Tijuana, Mexicali, Rosarito, and Ensenada were affected by gang violence, which included the torching of automobiles and the blocking of roads.
Due to the violence, the U.S. Consulate in Tijuana told its staff about midnight to “shelter in place until further notice.”
It was the third time this week that drug gangs carried out extensive fires and killings in Mexican cities. As a result of arguments or efforts to apprehend gang members, the gangs seem to be targeting shops, automobiles, and innocent bystanders.
In Tijuana, unidentified persons set fire to a number of automobiles, as shown in this photograph.
On August 12, 2022, in Tijuana, Mexico, members of the security forces stand alongside a burned vehicle that was set on fire by unidentified persons.
JORGE DUENES / REUTERS
The mayor of Tijuana, Montserrat Caballero, attributed the vandalism on feuds between rival drug gangs. According to Tijuana authorities, roughly ten locations in the city were the sites of car arson.
Caballero made a public plea to “organized crime,” the phrase used in Mexico for drug cartels, to cease the trend of increasing attacks on innocent citizens.
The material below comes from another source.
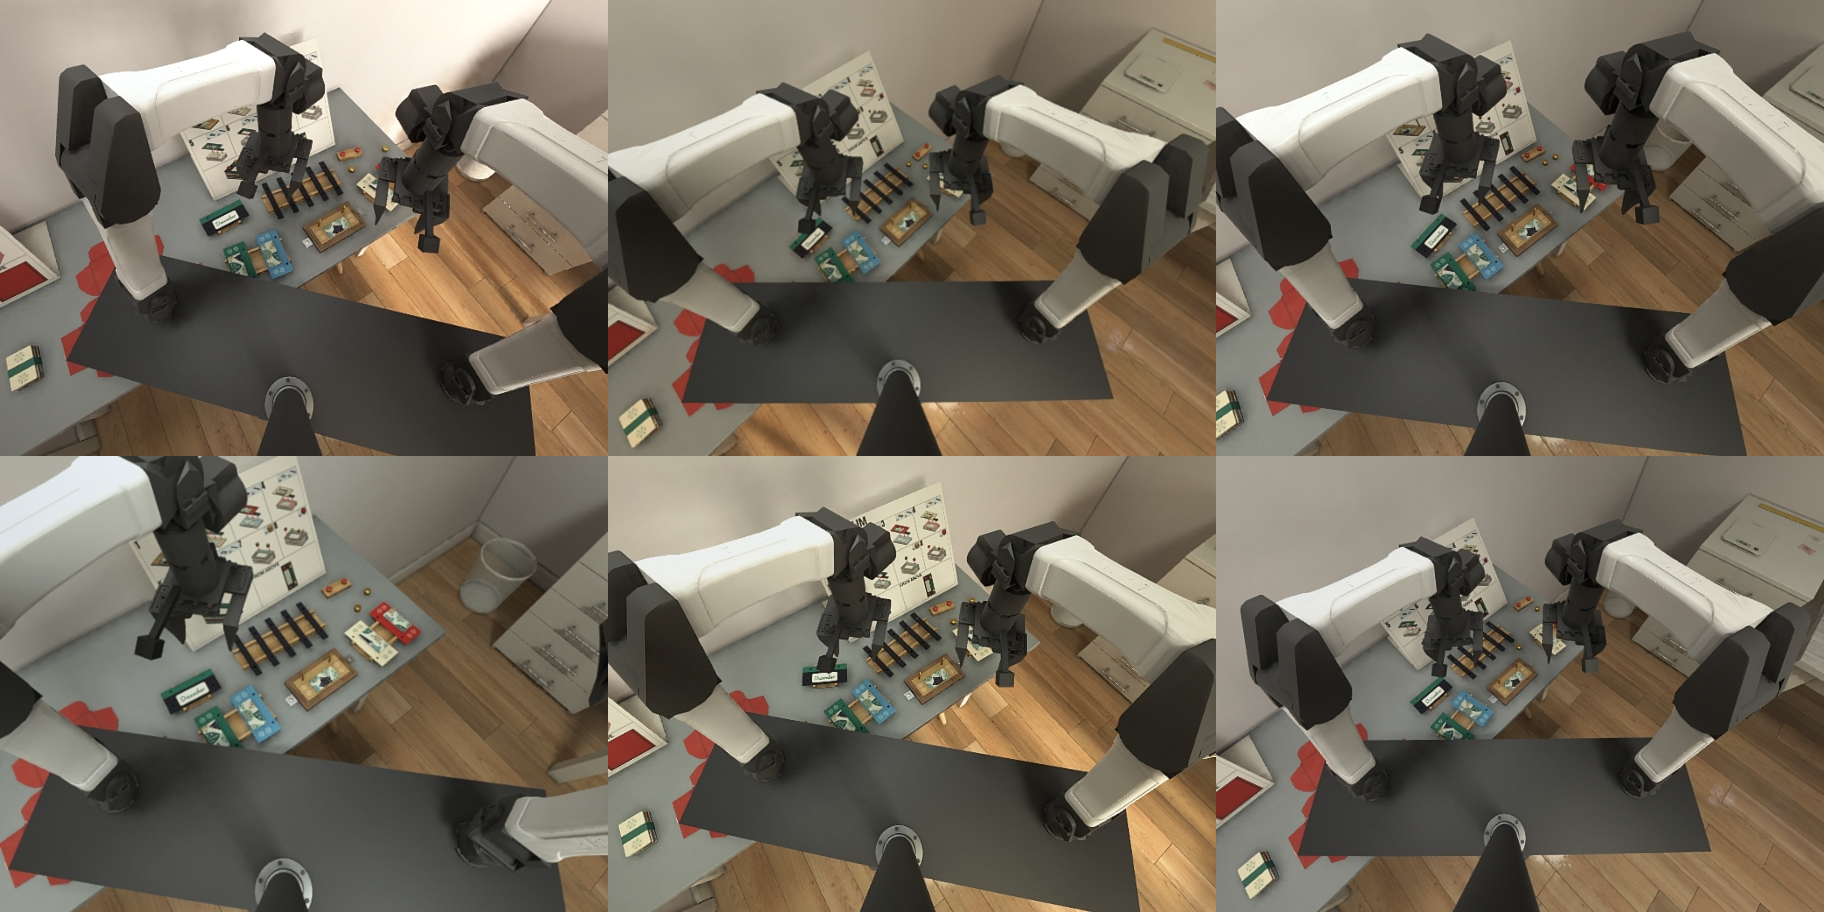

“Today we are telling the organized criminal organizations that are perpetrating these atrocities that Tijuana will stay open and take care of its residents, and we are also asking them to settle their debts with those who haven’t paid what they owe, not with families and hard-working individuals,” added Caballero.
Saturday, the scope of the violence was yet unknown. The U.S. Consulate General in Tijuana issued a statement late on Friday night indicating that it “is aware of reports of several car fires, roadblocks, and substantial police action in Tijuana, Mexicali, Rosarito, Ensenada, and Tecate.”
The mayor’s statement about keeping open was likely a reference to Ciudad Juarez, across the border from El Paso, Texas, where several courses and public activities were canceled on Thursday due to similar violence.
After a confrontation between rival gangs at a nearby jail left two prisoners dead, alleged gang members embarked on a shooting rampage in Ciudad Juarez, murdering nine individuals, including four radio station personnel.
Tuesday, drug cartel gunmen in the western states of Jalisco and Guanajuato burned vehicles and businesses in response to an attempt to arrest a high-ranking cartel leader of the Jalisco cartel, which the Department of Justice considers “one of the five most dangerous transnational criminal organizations.”
The boss of the cartel, “El Mencho” Nemesio Oseguera, is among the most sought after by Mexican and American authorities. There was no evidence that Oseguera participated in Tuesday’s conflict.
The region bordering southern California around Tijuana is a rich drug-trafficking corridor that was once controlled by the Arellano Felix cartel but has since become a battleground for numerous gangs, such as the Jalisco and Sinaloa cartels.
Thursday, President Andrés Manuel López Obrador commented on the violence in Ciudad Juárez “They assaulted the innocent civilian population as a form of retaliation. It was no longer merely a conflict between two parties when they started to kill civilians, innocent people. This is the most regrettable aspect of the situation.”
The gunshots resulted in the deaths of four MegaRadio personnel who were broadcasting a live promotional event outside a pizza shop in Ciudad Juárez.
Such arbitrary violence is not unprecedented in Mexico.
In June of last year, a rival branch of the Gulf cartel stormed the border city of Reynosa and murdered fourteen “innocent persons,” according to the city’s governor. The military retaliated by eliminating four alleged gunman.
And cartels in Mexico routinely kidnap and burn automobiles to divert police attention or prevent them from chasing gunmen.